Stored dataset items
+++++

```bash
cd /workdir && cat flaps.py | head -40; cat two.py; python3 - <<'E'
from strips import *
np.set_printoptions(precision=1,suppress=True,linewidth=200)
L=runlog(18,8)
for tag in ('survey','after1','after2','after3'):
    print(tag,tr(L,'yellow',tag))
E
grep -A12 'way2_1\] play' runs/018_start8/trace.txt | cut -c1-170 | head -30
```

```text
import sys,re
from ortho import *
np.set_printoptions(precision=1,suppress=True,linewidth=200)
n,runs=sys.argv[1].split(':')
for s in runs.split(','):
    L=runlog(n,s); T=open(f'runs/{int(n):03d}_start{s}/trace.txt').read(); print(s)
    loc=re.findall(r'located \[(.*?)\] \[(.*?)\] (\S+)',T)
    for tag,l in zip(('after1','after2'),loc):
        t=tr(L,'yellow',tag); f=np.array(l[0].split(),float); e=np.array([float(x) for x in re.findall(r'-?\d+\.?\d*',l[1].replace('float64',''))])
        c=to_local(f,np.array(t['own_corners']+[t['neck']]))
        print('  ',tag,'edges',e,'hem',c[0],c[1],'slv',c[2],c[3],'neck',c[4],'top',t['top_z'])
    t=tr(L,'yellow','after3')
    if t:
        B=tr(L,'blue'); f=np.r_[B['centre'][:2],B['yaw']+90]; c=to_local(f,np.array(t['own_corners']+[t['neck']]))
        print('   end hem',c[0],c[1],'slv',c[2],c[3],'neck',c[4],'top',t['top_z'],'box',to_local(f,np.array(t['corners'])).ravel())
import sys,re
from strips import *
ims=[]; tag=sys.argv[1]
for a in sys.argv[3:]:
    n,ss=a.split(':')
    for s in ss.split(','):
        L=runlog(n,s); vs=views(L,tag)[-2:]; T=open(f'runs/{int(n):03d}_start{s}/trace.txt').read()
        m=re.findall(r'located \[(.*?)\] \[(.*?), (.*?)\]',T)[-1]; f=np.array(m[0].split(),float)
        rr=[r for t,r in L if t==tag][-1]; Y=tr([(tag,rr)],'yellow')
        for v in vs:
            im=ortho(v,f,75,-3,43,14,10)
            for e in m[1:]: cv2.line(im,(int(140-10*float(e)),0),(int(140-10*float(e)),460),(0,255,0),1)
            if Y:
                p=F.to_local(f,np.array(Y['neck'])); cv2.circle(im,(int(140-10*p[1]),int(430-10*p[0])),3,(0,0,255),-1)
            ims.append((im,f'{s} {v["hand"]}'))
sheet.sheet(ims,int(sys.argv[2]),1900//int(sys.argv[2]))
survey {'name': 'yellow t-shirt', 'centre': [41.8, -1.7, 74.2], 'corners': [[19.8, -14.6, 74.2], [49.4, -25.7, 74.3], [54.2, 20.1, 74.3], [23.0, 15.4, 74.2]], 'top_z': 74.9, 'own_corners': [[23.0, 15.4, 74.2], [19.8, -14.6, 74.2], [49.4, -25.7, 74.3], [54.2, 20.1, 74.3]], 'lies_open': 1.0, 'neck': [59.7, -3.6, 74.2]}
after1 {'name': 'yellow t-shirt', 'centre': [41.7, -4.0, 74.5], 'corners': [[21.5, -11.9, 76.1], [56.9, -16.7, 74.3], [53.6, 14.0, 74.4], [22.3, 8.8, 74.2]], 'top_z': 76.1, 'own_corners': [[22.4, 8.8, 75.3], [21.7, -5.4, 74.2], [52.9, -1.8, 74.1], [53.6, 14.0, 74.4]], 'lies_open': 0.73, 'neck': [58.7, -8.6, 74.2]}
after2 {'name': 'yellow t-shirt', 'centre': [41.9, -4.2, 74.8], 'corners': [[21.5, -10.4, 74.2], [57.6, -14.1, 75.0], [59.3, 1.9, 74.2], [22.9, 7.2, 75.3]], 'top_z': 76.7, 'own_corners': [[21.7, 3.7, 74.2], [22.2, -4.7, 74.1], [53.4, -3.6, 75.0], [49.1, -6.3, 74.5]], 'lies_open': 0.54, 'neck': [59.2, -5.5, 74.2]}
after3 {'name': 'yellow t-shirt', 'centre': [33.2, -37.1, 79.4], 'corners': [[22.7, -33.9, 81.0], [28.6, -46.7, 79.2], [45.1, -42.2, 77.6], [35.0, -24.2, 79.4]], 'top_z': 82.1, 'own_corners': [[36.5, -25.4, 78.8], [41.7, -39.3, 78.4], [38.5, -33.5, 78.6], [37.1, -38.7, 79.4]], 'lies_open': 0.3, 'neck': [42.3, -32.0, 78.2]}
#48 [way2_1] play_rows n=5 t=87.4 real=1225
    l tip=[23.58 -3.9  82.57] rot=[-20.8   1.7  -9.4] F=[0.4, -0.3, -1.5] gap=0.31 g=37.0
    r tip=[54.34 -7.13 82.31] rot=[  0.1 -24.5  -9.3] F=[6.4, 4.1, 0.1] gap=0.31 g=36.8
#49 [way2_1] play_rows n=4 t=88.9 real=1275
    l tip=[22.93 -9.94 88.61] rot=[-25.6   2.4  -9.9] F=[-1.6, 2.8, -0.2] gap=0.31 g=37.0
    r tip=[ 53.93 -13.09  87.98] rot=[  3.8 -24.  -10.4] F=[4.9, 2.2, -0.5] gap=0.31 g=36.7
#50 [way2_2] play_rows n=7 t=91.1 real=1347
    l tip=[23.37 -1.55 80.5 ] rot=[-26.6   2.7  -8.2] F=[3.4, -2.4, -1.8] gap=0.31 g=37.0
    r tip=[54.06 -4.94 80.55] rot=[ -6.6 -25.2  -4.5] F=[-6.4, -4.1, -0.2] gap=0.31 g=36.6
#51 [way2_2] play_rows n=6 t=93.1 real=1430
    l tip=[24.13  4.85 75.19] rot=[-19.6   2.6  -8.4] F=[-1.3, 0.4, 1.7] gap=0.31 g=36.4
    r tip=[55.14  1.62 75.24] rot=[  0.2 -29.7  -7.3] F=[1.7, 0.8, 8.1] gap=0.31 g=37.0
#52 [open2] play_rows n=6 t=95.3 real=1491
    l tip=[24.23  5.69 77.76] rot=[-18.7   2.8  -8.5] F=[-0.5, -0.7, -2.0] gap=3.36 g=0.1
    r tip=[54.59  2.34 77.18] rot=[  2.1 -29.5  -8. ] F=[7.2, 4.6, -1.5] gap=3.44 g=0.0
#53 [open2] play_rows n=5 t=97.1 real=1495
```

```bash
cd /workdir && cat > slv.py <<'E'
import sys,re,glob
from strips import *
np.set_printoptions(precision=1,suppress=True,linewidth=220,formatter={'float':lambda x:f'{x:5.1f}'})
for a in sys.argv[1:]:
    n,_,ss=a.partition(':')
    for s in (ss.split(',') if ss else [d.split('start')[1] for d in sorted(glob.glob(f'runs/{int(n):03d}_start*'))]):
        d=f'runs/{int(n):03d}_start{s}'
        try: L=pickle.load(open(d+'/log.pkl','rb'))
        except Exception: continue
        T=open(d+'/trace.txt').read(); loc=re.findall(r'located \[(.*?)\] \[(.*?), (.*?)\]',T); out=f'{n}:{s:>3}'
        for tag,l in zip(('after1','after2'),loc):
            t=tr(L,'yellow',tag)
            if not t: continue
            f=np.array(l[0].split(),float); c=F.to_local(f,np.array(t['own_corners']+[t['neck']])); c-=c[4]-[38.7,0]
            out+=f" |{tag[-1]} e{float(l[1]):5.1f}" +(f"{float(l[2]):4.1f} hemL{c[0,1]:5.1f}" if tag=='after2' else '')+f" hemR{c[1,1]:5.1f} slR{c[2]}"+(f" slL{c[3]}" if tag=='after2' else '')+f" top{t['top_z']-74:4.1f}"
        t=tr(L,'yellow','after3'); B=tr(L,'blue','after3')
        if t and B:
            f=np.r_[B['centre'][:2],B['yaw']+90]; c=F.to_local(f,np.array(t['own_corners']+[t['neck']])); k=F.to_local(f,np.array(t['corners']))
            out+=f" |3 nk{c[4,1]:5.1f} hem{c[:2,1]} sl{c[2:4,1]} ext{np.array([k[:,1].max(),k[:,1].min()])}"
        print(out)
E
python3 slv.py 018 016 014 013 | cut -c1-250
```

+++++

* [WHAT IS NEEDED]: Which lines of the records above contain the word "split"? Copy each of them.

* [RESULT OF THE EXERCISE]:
n,runs=sys.argv[1].split(':')
for s in runs.split(','):
        t=tr(L,'yellow',tag); f=np.array(l[0].split(),float); e=np.array([float(x) for x in re.findall(r'-?\d+\.?\d*',l[1].replace('float64',''))])
    n,ss=a.split(':')
    for s in ss.split(','):
        m=re.findall(r'located \[(.*?)\] \[(.*?), (.*?)\]',T)[-1]; f=np.array(m[0].split(),float)
    for s in (ss.split(',') if ss else [d.split('start')[1] for d in sorted(glob.glob(f'runs/{int(n):03d}_start*'))]):
            f=np.array(l[0].split(),float); c=F.to_local(f,np.array(t['own_corners']+[t['neck']])); c-=c[4]-[38.7,0]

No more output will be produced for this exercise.